7. What is the result of man’s sustainable claims on earth’s biological systems?

Ans. Man’s ever increasing demand on earth’s biological systems has resulted in diminishing productivity. Fisheries are on the verge of collapse due to overfishing, forests are fast disappearing, vast stretches of grasslands have turned to wastelands and croplands are losing fertility.

8. What do you understand by the statement ‘Forests precede mankind, deserts follow’ ?

Ans. Forests and desert are two distinctly diverse physical features of the world. Forests have been there even before the existence man. He has indiscriminately destroyed it. Thus, there will be barren lands deserts after he leaves.

9. How is poverty related to the exploding population ?

Ans. The growth of world population has singularly damaged human society. Demand for food and land is far beyond what the earth’s resources can bear. If this trend continues, half of the world population will die of starvation and many would remain homeless. Poverty will remain a perennial problem.

10. Why is development regarded as the best contraceptive ?

Ans. When there is development, there would be employment, resulting in better income. Education will spread and to so will the understanding of having small families. Development  will improve health care and spread awareness among control.

11. What is the author’s comment on laws in India ?
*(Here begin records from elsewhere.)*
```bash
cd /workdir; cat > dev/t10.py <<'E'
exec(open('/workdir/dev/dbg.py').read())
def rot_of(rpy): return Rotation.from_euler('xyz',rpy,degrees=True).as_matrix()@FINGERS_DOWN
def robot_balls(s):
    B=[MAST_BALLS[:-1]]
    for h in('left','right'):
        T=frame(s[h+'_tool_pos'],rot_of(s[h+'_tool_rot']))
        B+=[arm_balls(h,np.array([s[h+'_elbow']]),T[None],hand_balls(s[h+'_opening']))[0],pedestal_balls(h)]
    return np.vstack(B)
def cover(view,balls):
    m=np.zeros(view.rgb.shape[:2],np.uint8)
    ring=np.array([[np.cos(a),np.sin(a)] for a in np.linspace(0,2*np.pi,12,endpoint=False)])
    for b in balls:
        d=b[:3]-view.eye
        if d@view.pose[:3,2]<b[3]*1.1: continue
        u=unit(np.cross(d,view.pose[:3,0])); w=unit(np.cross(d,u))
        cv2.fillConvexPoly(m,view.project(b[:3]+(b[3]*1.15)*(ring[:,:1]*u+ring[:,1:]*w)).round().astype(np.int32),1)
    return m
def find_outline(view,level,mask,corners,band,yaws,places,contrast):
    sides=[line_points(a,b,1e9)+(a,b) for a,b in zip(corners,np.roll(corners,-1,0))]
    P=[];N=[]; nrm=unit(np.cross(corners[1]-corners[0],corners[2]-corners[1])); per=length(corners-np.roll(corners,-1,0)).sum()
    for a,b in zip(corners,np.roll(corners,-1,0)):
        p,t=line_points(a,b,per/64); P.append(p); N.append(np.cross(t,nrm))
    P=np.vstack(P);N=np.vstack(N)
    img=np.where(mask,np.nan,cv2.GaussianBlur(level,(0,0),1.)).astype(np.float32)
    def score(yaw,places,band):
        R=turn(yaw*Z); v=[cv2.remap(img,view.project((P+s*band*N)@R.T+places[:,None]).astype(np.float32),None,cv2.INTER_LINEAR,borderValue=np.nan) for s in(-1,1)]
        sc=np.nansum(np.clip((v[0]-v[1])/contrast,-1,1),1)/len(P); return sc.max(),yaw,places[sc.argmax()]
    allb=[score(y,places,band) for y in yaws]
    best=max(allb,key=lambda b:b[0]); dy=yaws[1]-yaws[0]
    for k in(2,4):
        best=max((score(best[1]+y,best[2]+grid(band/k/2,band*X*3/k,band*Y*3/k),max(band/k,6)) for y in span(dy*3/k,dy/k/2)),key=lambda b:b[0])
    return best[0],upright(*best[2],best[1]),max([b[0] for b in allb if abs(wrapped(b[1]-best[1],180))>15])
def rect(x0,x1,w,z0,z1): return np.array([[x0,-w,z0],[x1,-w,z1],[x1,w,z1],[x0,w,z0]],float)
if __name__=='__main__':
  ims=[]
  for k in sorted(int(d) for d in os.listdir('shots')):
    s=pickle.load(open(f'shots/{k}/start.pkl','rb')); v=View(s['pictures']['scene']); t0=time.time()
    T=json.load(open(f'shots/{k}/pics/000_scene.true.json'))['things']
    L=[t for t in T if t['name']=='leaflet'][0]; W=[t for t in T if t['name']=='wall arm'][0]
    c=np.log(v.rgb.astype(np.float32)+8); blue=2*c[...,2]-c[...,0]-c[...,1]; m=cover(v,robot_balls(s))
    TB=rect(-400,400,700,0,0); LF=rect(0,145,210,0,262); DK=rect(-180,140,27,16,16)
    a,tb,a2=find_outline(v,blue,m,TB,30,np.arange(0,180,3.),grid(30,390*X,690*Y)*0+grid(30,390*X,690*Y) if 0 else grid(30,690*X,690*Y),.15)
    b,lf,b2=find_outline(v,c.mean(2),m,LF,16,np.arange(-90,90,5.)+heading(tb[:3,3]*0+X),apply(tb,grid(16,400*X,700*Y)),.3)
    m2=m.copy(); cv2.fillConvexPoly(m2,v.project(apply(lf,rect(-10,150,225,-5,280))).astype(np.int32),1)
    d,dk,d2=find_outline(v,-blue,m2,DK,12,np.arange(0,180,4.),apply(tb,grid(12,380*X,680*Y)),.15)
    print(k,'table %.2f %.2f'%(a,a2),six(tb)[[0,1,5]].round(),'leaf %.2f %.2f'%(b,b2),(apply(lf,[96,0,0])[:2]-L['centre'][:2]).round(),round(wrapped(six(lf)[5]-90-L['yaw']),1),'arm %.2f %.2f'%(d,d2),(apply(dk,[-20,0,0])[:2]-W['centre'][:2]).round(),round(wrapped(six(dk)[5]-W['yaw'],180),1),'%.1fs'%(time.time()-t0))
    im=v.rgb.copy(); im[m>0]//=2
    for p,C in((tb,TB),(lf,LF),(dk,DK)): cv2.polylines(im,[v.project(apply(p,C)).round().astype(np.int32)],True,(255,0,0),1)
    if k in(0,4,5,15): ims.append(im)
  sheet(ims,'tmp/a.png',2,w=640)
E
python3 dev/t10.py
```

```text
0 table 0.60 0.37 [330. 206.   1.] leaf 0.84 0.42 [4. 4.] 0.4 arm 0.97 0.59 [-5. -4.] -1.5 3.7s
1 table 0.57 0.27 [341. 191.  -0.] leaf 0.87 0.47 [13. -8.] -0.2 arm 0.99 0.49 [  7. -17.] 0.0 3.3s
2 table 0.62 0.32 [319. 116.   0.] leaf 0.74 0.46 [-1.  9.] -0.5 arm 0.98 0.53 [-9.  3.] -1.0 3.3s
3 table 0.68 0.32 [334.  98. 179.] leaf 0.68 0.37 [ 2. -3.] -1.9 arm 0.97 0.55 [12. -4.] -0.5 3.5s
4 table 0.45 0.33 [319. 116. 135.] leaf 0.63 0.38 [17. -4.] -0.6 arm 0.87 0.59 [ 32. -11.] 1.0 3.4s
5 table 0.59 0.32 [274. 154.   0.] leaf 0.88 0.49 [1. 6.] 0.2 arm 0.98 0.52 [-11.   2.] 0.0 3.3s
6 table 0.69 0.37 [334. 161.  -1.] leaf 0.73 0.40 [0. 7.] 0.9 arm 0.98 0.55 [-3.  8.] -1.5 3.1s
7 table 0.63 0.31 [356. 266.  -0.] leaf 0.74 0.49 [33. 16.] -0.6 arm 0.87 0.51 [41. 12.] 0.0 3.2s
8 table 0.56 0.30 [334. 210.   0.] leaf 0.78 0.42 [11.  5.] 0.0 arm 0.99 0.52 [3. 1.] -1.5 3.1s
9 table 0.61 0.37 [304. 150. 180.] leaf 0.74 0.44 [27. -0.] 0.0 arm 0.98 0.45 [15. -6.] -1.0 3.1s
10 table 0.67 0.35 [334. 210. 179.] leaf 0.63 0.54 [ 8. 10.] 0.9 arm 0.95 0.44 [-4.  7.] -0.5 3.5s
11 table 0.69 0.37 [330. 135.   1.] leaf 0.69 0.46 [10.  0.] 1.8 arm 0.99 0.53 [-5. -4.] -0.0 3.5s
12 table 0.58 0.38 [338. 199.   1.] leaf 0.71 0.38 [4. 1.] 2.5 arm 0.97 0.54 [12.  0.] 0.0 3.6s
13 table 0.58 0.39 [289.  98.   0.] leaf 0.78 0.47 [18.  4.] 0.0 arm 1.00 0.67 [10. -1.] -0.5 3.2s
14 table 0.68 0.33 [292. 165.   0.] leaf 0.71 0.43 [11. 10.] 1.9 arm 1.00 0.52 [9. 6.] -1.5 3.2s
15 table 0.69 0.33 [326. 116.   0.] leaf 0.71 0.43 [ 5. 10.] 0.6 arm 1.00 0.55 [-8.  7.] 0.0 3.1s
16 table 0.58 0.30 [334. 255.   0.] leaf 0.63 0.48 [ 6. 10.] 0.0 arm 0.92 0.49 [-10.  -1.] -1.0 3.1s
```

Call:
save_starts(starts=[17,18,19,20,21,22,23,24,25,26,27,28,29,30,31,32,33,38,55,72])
Ans. The author very rightly says that in our country, laws are neither respected nor enforced. It is a known fact that Indians pride in defying laws. Neither the government nor the citizens show adherence to laws. In India, money makes and speaks the law.

12. Do we have a freehold on this earth ? Comment ?

Ans. Human beings suffer a misconception that the earth is their personal property. But, we have not created any of these things to destroy them so wantonly. Neither have we inherited this planet as our property. We are here as tenants and have to leave it one day for future generations in a habitable state.